A Snatch of Dialogue
I was watching a Randolph Scott western, The Tall T (1957), the other day, I had it on mainly as background, while I did something else, when a line of dialogue suddenly gave me a start. 'Had me a quiet woman once,' says Henry Silva's Chink,following up an observation that Mrs Mims (Maureen O'Sullivan) was 'so quiet you'd hardly know she was around'. The same dialogue, word for word, was familiar to me from Return of the Seven (1966), where it is Warren Oates' Colbee who speaks them in relation to Petra (Elisa Montes). In The Tall T, Chink then goes on to tell how the woman in question was down Sonora way and is amazed that Billy Jack (Skip Homeier) went there once but didn't go back, pointing out that there were 'ten head of women' for every man in Sonora. He should know as he'd romanced half of them and would have done the other half if he hadn't pulled a muscle in his leg. Again, in Return of the Seven, the dialogue proceeds identically, except that it is Virgilio Teixeira's Delgado who hadn't been back to Sonora. In both films the conversation is ended by a character telling the ladies' man that he 'talks too much'. What's fascinating is how the whole tone of the exchange differs between the two films. In The Tall T, as spoken by the thuggish and brutal Chink, it comes over as sleazy and sinister, the boast of a sexual predator. By contrast, in Return of the Seven, the same words are spoken by Colbee, a laid back and easy going gun fighter and come over as playful, a tall story told more as a joke than to impress anyone. The subtleties of characterisation completely transform the dialogue from sinister bragging to good humoured male banter.

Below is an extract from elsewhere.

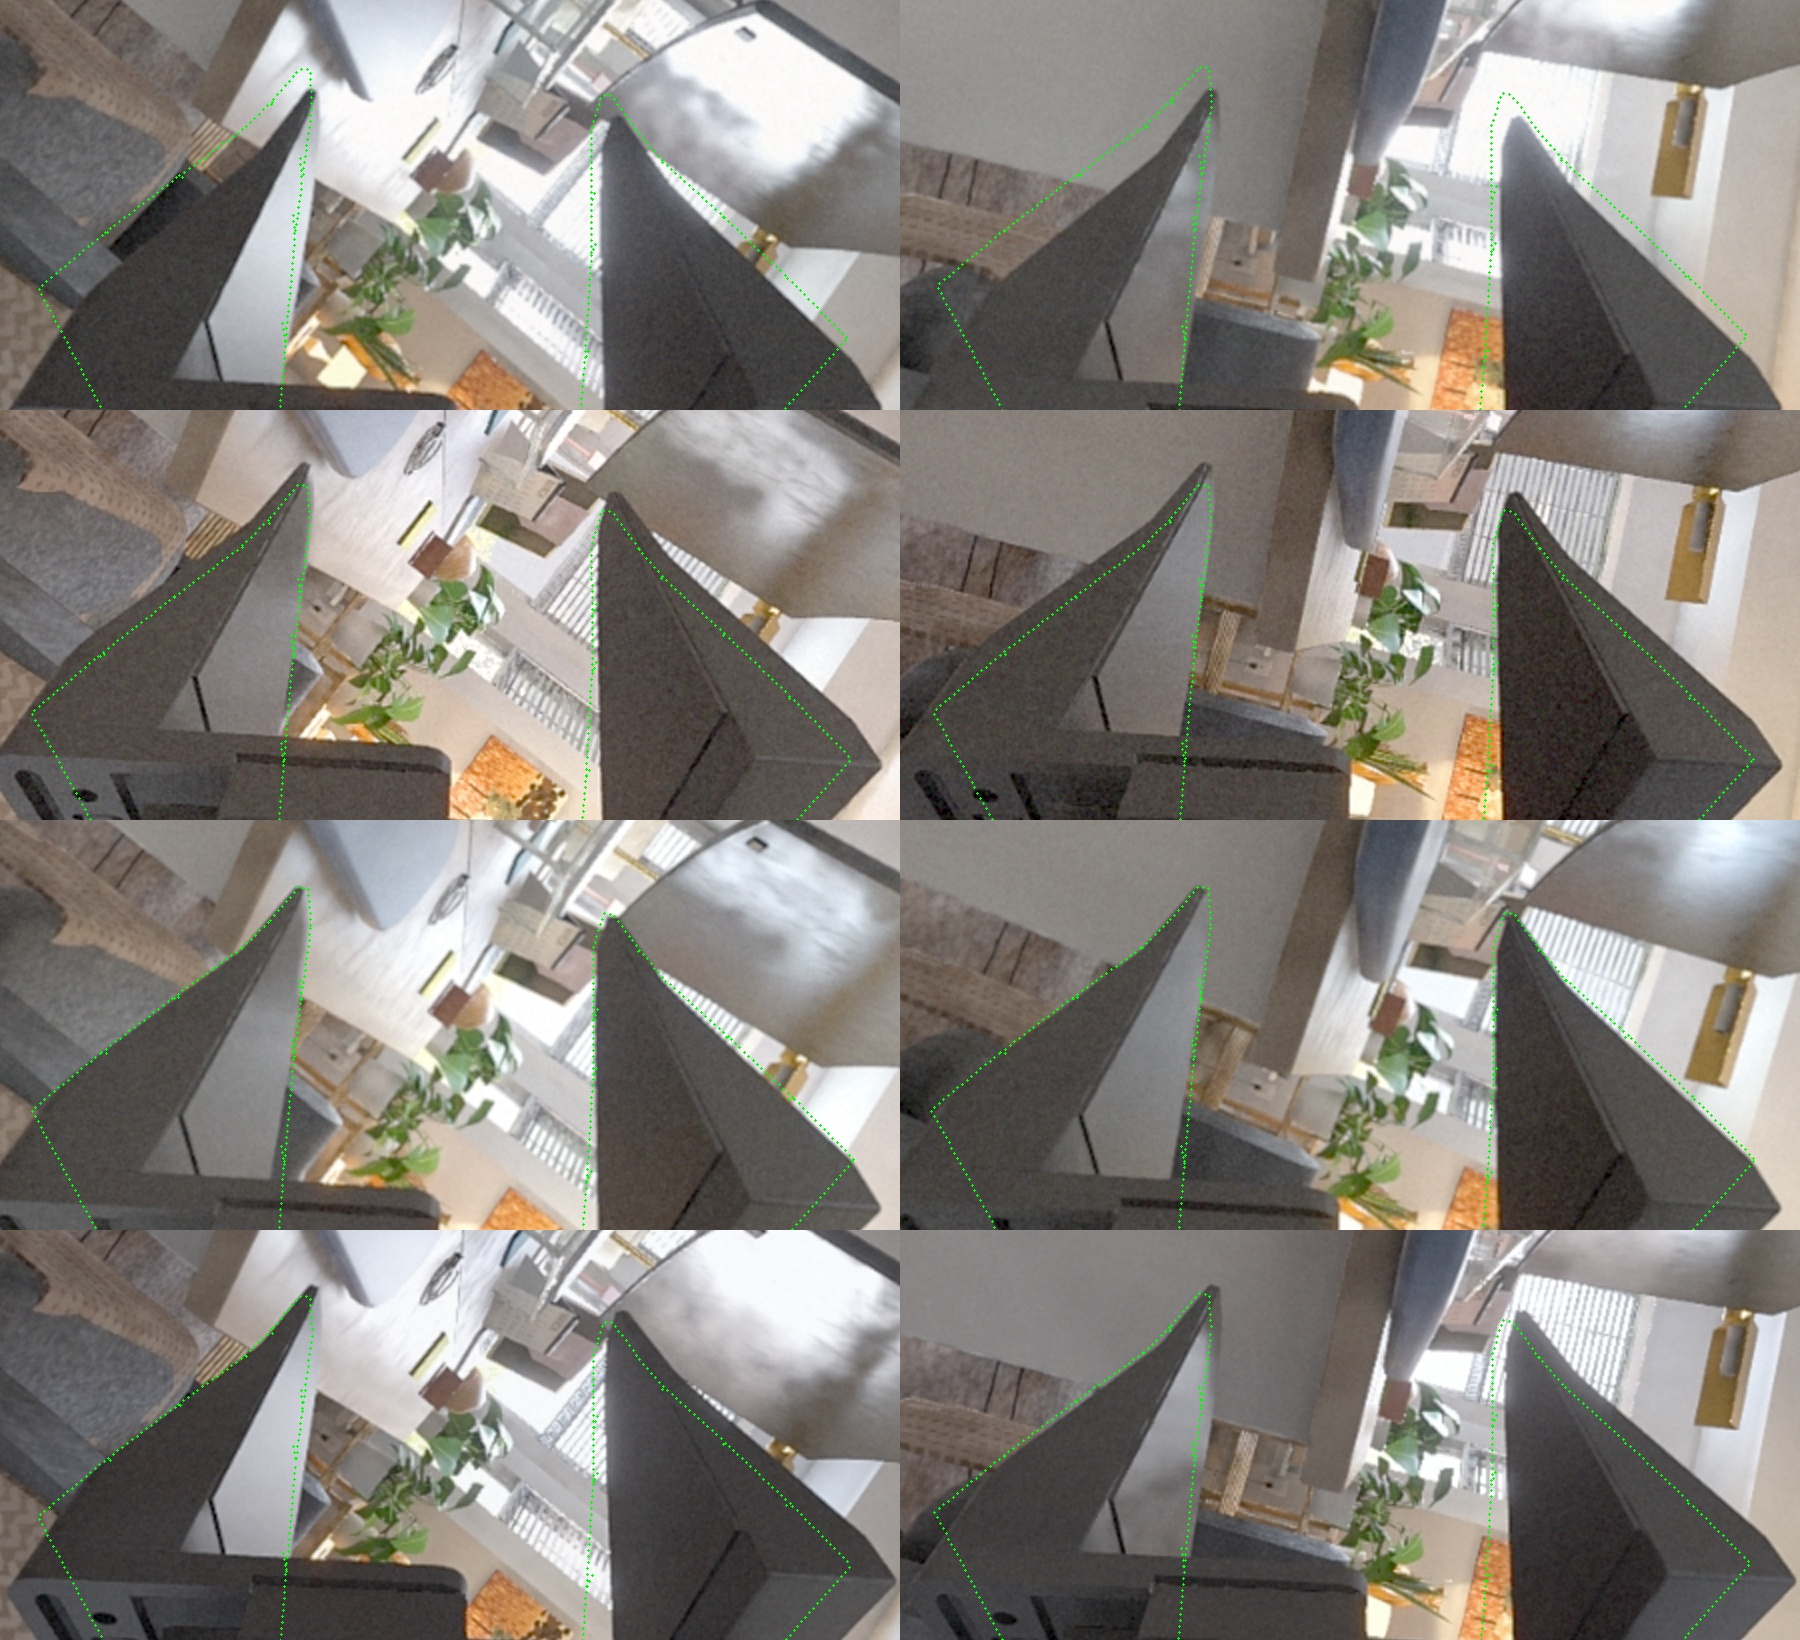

The obvious question, of course, is why the same dialogue appears in two different films, nine years apart, with, at first sight, no obvious connection. But the connection is there: it lies in Burt Kennedy, who wrote The Tall T and directed The Return of the Seven. The script for The Return of the Seven, though, is accredited to Larry Cohen, rather than Kennedy. I recall, however, an interview with Cohen in which he explained that he was asked to cut a large section from the middle of his original script, in order to speed the film up and keep its running time down to around ninety minutes (the released version ran ninety five minutes). As this piece of dialogue lifted from The Tall T comes around the middle of the released film, it is entirely possible that Kennedy inserted it himself, cannibalising his earlier script, so as to 'smooth over' the cuts in the original script. It helps develop a couple of the supporting characters and leads into that film's Frank (Claude Akins), a taciturn and withdrawn gun fighter,explaining his tragic back story, which engages audience sympathy with him. Of course, Kennedy had a track record of re-using dialogue that he obviously liked, from film-to-film. Randolph Scott's observation in The Tall T that 'There are some things a man can't ride around', for instance, also turns up in Ride Lonesome, Six Black Horses and Support Your Local Gunfighter, as well as The Return of the Seven. It's always quite startling when you suddenly recognise a piece of dialogue in a film that isn't a direct remake of another film you've seen, or that hasn't itself been remade into another movie you've previously seen. But scripts are reworked and recycled more often than we realise, a prime example being another western, Powder River (1953), which has whole scenes lifted intact and practically word-for-word from Frontier Marshal (1939) and My Darling Clementine (1946). This being the result of the fact that Twentieth Century Fox produced all three, with the first two being derived from Stuart N Lake's biography of Wyatt Earp, which they still owned the rights to, (it is even credited as being 'based on' in Powder River), so in order to produce a cost effective vehicle for Rory Calhoun, they cobbled together a new film recycled from parts of the earlier adaptations.